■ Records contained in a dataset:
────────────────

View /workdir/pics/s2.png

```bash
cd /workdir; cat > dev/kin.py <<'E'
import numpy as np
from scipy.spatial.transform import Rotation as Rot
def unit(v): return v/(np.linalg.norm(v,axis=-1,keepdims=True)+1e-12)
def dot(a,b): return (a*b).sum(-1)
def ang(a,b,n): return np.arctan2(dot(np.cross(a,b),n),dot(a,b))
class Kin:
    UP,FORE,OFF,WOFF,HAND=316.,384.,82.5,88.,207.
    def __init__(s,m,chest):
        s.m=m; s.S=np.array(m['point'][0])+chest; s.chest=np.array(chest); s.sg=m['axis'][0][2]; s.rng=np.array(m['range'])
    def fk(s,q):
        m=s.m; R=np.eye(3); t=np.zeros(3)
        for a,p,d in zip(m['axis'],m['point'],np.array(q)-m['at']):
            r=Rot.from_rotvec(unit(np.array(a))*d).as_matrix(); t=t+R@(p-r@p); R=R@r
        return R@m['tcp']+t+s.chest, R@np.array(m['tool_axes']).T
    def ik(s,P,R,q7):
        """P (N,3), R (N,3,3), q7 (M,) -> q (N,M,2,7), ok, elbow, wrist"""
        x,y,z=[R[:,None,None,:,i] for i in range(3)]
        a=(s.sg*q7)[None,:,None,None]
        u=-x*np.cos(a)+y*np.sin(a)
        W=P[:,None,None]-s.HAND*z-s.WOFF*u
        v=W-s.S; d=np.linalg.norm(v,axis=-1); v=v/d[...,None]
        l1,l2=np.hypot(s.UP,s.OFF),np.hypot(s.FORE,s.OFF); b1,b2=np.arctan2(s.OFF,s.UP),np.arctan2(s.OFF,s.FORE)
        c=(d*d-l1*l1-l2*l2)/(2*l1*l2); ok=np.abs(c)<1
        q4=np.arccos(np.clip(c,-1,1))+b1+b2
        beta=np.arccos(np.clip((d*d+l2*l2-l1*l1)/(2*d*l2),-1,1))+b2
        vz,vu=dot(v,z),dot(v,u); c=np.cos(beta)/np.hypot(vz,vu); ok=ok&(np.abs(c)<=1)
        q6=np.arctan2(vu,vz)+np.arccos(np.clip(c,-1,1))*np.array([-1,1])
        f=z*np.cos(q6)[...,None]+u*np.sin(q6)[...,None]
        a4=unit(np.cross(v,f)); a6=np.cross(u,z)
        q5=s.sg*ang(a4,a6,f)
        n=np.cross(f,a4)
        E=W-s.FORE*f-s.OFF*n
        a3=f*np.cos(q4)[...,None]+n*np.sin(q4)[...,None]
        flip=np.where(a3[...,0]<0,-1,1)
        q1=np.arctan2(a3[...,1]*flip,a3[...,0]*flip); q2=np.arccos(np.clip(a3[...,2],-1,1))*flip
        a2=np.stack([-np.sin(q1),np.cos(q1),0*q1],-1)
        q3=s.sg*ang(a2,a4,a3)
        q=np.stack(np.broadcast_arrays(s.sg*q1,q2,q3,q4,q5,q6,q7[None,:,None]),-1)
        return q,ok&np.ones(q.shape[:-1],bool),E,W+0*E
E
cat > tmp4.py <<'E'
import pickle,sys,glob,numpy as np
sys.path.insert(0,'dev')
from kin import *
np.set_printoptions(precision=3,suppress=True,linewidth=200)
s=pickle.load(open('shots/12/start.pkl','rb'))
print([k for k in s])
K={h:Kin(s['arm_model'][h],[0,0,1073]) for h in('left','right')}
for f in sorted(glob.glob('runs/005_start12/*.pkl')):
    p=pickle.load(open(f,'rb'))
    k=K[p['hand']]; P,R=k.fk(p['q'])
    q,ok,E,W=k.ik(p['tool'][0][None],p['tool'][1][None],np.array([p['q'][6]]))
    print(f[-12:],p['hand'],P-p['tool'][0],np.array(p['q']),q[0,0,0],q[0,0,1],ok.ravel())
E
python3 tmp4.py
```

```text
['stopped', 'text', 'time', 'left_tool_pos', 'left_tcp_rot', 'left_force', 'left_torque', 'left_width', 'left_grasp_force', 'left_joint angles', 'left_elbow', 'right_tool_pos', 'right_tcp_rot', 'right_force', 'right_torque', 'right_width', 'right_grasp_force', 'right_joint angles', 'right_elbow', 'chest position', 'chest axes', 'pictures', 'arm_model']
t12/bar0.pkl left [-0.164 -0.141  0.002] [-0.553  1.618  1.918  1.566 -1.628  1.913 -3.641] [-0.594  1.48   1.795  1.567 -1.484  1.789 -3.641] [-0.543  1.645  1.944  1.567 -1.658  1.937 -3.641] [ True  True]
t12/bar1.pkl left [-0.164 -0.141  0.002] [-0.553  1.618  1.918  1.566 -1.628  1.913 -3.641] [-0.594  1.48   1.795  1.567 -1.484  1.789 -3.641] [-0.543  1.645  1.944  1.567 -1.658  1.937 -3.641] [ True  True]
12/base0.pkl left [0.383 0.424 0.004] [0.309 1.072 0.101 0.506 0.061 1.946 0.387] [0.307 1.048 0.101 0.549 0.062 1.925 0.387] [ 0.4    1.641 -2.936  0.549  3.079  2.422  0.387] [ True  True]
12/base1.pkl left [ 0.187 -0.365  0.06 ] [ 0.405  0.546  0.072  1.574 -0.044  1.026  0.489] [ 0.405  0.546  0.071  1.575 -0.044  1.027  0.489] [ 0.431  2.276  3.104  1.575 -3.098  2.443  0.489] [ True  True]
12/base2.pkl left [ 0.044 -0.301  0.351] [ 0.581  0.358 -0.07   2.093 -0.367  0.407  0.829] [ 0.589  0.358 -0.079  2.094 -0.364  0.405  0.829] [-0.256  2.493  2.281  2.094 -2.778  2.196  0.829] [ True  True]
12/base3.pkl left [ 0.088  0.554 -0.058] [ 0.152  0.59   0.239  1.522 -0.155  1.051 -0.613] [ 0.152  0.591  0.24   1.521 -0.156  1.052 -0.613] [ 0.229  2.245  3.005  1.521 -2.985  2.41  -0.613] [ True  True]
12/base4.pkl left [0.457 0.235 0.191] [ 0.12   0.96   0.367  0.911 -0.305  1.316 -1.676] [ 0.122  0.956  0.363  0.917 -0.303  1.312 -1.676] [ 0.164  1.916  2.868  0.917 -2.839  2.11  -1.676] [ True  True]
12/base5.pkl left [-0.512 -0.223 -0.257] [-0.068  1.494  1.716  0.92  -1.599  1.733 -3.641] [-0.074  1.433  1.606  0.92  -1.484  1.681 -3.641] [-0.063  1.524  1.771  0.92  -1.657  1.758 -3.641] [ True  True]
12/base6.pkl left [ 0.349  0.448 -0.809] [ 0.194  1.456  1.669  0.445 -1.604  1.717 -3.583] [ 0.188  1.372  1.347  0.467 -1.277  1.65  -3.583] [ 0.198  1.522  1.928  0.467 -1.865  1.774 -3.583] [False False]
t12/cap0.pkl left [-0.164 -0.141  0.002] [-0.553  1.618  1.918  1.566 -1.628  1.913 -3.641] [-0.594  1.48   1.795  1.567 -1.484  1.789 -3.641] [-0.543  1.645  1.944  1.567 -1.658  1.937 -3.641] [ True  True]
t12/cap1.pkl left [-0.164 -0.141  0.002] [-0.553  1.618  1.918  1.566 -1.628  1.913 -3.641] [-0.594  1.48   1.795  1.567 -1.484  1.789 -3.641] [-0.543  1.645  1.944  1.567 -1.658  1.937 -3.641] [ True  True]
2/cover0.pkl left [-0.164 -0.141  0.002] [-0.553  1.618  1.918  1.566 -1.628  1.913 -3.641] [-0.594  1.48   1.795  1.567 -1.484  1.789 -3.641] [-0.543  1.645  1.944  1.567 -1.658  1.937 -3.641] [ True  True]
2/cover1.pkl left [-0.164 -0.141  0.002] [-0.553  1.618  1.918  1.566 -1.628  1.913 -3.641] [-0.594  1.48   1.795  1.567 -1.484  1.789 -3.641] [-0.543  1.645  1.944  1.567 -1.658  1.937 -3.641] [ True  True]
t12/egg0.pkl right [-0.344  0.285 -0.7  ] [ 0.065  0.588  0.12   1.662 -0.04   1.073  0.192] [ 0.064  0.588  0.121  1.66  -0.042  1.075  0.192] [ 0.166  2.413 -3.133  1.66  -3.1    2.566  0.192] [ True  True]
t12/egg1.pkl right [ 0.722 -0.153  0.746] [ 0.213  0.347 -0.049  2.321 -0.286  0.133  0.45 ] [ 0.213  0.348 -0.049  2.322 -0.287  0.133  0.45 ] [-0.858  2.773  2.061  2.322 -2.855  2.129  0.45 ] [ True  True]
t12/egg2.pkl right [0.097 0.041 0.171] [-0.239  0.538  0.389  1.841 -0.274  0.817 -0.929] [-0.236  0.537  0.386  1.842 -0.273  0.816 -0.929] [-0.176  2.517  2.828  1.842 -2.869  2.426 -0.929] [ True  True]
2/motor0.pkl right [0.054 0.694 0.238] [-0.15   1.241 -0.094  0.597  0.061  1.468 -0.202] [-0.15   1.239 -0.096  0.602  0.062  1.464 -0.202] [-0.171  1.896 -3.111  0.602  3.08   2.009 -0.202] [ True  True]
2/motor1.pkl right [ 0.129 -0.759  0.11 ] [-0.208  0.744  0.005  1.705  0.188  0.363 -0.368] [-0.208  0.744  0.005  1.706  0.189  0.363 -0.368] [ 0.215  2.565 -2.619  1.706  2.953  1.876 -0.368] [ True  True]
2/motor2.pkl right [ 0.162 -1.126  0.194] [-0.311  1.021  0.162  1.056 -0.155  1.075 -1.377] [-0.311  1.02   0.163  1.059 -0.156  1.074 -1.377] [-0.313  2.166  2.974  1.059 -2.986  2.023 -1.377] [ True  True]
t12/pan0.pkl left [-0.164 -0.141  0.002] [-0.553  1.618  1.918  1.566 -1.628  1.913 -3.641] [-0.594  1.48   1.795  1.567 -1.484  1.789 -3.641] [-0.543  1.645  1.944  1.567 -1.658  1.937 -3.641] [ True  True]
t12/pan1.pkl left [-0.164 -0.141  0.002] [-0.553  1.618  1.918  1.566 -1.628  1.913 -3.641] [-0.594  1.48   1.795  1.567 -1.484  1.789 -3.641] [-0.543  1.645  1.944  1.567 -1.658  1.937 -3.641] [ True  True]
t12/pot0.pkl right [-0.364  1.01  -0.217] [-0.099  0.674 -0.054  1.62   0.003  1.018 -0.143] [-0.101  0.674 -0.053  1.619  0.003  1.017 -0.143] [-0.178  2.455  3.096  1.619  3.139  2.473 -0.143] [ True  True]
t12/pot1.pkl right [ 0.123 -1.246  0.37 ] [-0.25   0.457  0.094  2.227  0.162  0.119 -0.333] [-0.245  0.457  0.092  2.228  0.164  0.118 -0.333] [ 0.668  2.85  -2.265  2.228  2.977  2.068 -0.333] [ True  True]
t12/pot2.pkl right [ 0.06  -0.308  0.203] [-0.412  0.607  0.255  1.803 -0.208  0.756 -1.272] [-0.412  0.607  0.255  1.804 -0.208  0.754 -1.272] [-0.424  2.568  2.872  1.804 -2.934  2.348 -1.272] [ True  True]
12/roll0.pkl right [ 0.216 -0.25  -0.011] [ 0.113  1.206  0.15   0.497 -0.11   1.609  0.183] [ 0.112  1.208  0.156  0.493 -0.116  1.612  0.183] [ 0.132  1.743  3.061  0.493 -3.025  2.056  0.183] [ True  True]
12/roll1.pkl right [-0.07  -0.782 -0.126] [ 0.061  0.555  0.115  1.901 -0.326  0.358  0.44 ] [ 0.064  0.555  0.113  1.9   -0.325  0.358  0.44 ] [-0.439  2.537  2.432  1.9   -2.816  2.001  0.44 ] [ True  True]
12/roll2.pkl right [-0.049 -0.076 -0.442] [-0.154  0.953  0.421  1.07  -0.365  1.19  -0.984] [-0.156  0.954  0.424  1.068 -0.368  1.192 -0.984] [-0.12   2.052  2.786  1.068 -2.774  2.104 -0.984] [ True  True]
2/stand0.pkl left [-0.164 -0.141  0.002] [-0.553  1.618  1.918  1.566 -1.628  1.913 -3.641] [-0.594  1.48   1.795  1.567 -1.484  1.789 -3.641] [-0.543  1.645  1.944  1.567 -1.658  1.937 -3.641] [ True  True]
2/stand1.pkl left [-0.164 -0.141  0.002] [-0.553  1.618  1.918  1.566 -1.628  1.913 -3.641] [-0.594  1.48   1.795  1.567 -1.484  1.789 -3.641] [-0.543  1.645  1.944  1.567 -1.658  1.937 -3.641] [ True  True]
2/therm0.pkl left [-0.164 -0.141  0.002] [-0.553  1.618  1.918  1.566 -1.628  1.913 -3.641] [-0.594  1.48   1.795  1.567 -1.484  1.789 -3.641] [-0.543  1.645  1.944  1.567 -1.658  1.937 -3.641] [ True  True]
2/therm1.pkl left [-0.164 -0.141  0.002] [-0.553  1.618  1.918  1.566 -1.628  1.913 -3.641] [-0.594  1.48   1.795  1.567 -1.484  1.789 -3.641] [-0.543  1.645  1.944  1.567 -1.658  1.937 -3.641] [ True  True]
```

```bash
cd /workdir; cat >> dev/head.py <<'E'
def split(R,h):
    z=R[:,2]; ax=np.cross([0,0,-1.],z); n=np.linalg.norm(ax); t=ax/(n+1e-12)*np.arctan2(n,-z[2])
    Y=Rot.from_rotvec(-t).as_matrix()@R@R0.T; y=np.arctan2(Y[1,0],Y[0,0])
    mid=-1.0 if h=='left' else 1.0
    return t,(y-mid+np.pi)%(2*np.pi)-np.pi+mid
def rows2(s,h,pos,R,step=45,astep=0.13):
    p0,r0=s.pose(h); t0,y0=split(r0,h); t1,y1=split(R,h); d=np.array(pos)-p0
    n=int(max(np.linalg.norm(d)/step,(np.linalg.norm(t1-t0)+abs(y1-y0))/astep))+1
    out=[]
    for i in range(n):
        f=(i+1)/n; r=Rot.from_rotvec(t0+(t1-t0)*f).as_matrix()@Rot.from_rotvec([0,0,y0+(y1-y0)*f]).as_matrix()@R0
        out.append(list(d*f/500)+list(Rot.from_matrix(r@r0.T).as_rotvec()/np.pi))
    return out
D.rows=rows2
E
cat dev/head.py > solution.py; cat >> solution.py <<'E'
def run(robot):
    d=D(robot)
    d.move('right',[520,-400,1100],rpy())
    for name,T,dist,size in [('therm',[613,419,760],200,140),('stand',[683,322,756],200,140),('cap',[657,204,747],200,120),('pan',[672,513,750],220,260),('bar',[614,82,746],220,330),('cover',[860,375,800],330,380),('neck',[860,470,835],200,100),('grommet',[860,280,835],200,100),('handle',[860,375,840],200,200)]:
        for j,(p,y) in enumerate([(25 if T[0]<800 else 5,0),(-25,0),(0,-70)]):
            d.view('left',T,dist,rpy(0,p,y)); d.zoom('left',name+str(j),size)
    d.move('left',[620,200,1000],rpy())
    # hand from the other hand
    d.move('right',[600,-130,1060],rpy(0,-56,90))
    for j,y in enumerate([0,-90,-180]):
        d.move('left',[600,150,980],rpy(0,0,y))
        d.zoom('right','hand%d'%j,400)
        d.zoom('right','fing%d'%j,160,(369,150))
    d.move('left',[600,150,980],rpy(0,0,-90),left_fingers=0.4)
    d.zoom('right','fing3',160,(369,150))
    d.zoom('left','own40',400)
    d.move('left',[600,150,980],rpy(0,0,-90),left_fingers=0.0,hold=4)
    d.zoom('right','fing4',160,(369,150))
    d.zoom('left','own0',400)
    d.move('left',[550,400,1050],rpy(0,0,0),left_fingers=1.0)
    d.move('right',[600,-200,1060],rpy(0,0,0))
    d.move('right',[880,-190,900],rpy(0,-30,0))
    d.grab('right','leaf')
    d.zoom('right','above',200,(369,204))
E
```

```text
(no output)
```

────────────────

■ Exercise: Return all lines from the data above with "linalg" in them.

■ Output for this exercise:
def unit(v): return v/(np.linalg.norm(v,axis=-1,keepdims=True)+1e-12)
        v=W-s.S; d=np.linalg.norm(v,axis=-1); v=v/d[...,None]
    z=R[:,2]; ax=np.cross([0,0,-1.],z); n=np.linalg.norm(ax); t=ax/(n+1e-12)*np.arctan2(n,-z[2])
    n=int(max(np.linalg.norm(d)/step,(np.linalg.norm(t1-t0)+abs(y1-y0))/astep))+1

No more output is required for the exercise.